Парнишка встрепенулся, почуял силу в себе.
– Он зубы скалил, пугал меня, лапой землю царапал!
Уже и обида вскинулась, оттаял, значит.
– Что ещё делать-то, всё равно не убежать!
И Дика уже колотило: от перенесённого страха и от обиды на волка, на братьев, так зло пошутивших, на себя самого за глупость и доверчивость. Всегда так: Глупый Дик, Дик-дурачок, всё стерпит, всему поверит.
Над ним часто посмеивались, так уж повелось. Дик любил сказки, смотрел на жизнь как на занавеску, за которой обязательно есть что-то ещё, и доверчиво делился с другими такими открытиями.
Кот во дворе, вероломный разоритель гнёзд, как оказалось, очень смущался и робел перед мышиной ратью под полом. Мыши втолковали ему, одиночке и охотнику, про свои семейные ценности и жизнь сообща, и, хотя судьбы их были коротки, сами мыши малы и неразумны, эти их доводы вызывали уважение. И Кот не ловил мышей.
Дик объяснил это своим родным, за что был осмеян и сам, и за компанию с котом.
А ещё Дик-дурачок рассказал им про Дверь-Любознательную-Старуху, разрушенный мостик через ручей – молчаливого Стража-Ближнего-Леса, разговоры хлебных колосьев и колыбельную коровы для своего полугодовалого телёнка.
Да, Дик любил сказки, и они слетались к нему, казалось, со всего света.
Братья как-то сказали ему, притихшие и серьёзные, что верят его историям. Что там, в лесу, повстречали волка, и он говорил с ними человечьим голосом. Они тихо шептали Дику на ухо, что и ему будет интересно послушать, только идти надо далеко, объяснили, где свернуть с тропинки.

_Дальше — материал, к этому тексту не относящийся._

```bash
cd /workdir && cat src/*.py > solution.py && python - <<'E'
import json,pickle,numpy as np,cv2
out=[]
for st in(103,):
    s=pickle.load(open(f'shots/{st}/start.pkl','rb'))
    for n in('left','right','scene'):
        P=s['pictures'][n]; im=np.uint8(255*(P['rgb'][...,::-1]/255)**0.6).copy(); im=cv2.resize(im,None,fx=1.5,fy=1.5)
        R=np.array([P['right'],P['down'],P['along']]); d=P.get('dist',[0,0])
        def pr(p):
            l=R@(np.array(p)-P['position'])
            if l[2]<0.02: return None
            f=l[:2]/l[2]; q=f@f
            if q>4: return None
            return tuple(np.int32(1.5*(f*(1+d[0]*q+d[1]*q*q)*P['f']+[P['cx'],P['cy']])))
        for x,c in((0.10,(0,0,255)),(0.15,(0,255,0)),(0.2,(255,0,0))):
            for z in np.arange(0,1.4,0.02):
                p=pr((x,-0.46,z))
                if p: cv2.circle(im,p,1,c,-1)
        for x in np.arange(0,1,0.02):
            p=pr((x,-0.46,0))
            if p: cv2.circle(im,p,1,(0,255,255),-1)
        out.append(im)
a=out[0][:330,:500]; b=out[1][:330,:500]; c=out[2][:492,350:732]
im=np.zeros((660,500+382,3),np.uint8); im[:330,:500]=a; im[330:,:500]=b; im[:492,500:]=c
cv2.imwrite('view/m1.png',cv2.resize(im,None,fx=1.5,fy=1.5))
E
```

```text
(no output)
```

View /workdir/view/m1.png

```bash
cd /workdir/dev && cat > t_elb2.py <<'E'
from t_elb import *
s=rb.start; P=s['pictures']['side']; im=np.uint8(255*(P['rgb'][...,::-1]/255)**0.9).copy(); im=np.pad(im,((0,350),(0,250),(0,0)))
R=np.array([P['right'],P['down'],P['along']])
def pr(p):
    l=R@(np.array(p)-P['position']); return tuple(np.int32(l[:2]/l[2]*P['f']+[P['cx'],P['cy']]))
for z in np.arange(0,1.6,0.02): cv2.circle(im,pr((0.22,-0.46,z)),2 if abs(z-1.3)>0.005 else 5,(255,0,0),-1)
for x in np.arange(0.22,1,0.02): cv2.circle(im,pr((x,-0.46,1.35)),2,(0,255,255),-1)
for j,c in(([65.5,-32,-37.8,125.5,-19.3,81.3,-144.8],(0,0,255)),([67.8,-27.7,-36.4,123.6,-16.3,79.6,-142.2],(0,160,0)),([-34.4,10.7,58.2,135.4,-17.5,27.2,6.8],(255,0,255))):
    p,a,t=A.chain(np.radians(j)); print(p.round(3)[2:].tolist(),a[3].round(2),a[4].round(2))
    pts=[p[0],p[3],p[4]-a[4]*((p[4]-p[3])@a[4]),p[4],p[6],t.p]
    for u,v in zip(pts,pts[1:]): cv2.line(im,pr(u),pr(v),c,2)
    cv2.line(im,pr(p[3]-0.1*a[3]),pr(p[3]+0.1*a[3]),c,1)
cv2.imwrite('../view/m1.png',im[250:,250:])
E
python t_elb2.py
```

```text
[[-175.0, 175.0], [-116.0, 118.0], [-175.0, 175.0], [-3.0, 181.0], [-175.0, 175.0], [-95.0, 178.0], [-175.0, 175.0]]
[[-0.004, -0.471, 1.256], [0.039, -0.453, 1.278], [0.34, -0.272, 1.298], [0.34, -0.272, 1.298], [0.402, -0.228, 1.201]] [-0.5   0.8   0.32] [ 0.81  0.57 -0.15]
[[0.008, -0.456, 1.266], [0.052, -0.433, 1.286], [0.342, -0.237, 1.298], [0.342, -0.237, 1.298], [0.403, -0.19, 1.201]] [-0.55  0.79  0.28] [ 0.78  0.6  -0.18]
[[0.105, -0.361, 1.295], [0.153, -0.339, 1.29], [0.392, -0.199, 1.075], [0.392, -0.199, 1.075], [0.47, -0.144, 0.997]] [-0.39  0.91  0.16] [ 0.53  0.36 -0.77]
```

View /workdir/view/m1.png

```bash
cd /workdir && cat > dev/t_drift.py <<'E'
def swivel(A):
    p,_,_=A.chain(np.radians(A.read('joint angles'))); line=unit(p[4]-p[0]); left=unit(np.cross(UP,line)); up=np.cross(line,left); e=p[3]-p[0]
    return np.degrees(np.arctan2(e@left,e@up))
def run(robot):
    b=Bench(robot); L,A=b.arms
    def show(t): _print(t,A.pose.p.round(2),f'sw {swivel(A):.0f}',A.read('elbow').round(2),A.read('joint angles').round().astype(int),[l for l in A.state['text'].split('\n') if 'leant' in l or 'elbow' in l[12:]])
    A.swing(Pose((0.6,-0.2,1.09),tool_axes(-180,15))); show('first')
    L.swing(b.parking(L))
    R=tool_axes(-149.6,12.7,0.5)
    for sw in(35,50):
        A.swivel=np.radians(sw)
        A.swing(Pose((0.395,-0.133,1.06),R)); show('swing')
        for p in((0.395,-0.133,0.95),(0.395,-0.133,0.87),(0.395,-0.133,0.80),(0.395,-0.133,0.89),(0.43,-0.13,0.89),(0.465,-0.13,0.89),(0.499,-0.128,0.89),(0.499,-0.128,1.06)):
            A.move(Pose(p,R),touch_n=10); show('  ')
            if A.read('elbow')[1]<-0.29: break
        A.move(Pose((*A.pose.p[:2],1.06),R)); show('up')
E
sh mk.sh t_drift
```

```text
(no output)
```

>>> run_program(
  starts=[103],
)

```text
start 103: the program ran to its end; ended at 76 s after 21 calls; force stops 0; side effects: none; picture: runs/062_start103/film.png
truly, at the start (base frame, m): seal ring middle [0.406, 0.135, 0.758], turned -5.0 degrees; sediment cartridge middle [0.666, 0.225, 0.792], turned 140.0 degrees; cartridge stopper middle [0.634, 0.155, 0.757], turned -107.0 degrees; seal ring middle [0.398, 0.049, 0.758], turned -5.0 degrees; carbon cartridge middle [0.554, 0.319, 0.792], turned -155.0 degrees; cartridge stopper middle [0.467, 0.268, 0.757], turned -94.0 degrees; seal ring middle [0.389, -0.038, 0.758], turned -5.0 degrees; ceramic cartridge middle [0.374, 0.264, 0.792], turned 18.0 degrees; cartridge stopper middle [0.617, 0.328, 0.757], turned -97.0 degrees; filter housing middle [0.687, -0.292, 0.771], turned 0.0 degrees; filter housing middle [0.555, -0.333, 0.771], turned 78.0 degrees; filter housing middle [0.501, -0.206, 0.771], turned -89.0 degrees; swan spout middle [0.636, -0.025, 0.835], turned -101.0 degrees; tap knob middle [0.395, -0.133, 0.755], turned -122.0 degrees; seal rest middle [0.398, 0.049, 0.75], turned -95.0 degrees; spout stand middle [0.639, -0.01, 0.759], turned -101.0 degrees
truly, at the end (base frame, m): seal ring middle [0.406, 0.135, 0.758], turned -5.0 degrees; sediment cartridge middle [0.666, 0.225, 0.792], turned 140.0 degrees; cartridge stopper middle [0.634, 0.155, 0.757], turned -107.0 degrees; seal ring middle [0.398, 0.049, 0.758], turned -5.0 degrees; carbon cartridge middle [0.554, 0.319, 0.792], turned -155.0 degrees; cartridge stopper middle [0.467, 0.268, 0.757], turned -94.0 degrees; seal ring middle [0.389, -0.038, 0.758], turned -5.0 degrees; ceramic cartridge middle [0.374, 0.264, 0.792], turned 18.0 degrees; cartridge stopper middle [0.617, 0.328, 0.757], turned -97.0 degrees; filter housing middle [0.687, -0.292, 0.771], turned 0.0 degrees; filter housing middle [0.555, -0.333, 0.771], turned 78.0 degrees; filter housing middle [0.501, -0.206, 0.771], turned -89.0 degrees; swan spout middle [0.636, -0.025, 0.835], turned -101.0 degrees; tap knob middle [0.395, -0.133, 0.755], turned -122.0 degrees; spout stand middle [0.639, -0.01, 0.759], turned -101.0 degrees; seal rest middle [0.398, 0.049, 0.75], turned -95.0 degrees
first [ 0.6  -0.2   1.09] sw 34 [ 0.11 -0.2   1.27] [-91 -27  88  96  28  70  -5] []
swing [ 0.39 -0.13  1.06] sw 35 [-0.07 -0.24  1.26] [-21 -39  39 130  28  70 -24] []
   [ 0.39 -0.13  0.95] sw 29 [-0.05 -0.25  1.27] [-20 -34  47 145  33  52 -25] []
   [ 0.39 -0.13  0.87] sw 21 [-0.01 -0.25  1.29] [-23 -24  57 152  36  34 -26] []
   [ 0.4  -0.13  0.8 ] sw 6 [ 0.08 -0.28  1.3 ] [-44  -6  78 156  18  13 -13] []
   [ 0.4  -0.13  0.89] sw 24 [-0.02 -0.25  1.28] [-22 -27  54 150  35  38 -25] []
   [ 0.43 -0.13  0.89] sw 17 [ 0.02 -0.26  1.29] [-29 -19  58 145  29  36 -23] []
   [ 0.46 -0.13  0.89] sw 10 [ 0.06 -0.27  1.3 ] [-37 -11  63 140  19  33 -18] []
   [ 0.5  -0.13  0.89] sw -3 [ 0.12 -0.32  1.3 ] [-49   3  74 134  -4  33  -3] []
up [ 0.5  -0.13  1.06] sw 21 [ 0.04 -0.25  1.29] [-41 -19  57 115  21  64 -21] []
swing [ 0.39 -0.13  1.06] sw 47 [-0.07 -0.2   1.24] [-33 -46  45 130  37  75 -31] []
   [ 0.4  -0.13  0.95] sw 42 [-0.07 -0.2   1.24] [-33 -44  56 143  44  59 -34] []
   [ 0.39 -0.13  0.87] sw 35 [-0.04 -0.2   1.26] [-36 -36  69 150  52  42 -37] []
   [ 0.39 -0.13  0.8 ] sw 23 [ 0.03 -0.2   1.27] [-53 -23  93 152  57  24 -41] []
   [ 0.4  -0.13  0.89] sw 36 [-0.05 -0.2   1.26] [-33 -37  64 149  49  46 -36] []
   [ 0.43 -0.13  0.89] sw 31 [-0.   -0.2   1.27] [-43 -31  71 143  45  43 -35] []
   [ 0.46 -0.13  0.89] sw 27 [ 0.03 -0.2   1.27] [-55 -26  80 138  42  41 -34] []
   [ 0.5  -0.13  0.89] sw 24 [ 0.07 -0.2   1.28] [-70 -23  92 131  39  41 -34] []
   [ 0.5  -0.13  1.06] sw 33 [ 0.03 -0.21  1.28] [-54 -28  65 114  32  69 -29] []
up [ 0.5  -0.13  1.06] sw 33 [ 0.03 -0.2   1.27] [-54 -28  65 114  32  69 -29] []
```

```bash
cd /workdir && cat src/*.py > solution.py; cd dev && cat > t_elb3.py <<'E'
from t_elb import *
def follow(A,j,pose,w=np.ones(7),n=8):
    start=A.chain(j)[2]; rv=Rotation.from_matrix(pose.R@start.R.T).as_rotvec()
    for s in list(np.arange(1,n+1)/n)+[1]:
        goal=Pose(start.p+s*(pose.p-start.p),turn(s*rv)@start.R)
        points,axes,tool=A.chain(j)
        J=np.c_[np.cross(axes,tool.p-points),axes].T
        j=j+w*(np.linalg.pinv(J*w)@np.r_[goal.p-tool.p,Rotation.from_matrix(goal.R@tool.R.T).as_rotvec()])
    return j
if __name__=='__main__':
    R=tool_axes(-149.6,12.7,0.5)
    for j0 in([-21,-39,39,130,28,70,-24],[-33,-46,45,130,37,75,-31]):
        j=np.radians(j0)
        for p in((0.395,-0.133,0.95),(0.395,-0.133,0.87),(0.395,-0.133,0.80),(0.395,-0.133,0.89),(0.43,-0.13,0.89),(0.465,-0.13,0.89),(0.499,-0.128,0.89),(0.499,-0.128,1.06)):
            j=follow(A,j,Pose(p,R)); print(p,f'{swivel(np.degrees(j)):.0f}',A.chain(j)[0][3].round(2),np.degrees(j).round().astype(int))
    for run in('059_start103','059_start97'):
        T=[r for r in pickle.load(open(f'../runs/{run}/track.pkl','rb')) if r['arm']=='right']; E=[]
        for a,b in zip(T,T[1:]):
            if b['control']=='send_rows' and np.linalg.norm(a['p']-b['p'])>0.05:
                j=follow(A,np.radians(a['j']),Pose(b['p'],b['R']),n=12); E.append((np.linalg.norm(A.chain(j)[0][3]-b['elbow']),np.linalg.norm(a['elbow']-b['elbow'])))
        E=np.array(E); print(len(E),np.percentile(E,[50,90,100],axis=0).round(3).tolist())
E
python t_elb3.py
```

Он, конечно, заблудился, ночь провёл в лесу, понял, что обманут. Вообще всё понял. Заплакал.
И тут появился волк, огромный, рыжевато-серый, тихо пахнущий чем-то, встал на большой камень, покрытый лишайником. Красивый такой волк. И страшный очень.
Дик перестал плакать и поднял глаза, а волк пригнул голову, шерсть на его волчьем загривке встала дыбом, он обнажил зубы и ударил когтями по каменному скату. Лишайники ссыпались по траве: тихий-тихий шелест.
И мальчишке вдруг так захотелось жить, пусть даже там, дома. А где же ещё? Жить долго, хорошо, много всего знать. Кота своего вспомнил, окошки в сад, журчание ручья под мостом – всё самое любимое в жизни своей.
«Не отдам!» – подумалось быстро.
Сердце отозвалось тут же:
– Рычи!
И Дик зарычал, зло и неумело. Волк растерянно уставился, сделал шаг вперёд.
А сердце дохнуло:
– Беги!
И Дик побежал. Перемахнул через травы, какие-то яркие цветы, гибкие ветки. Никто и ничто не царапнуло его, не хлестнуло по щекам, рукам и лицу. Оглянувшись, увидел: волк рядом, за спиной, и рванул ещё быстрее.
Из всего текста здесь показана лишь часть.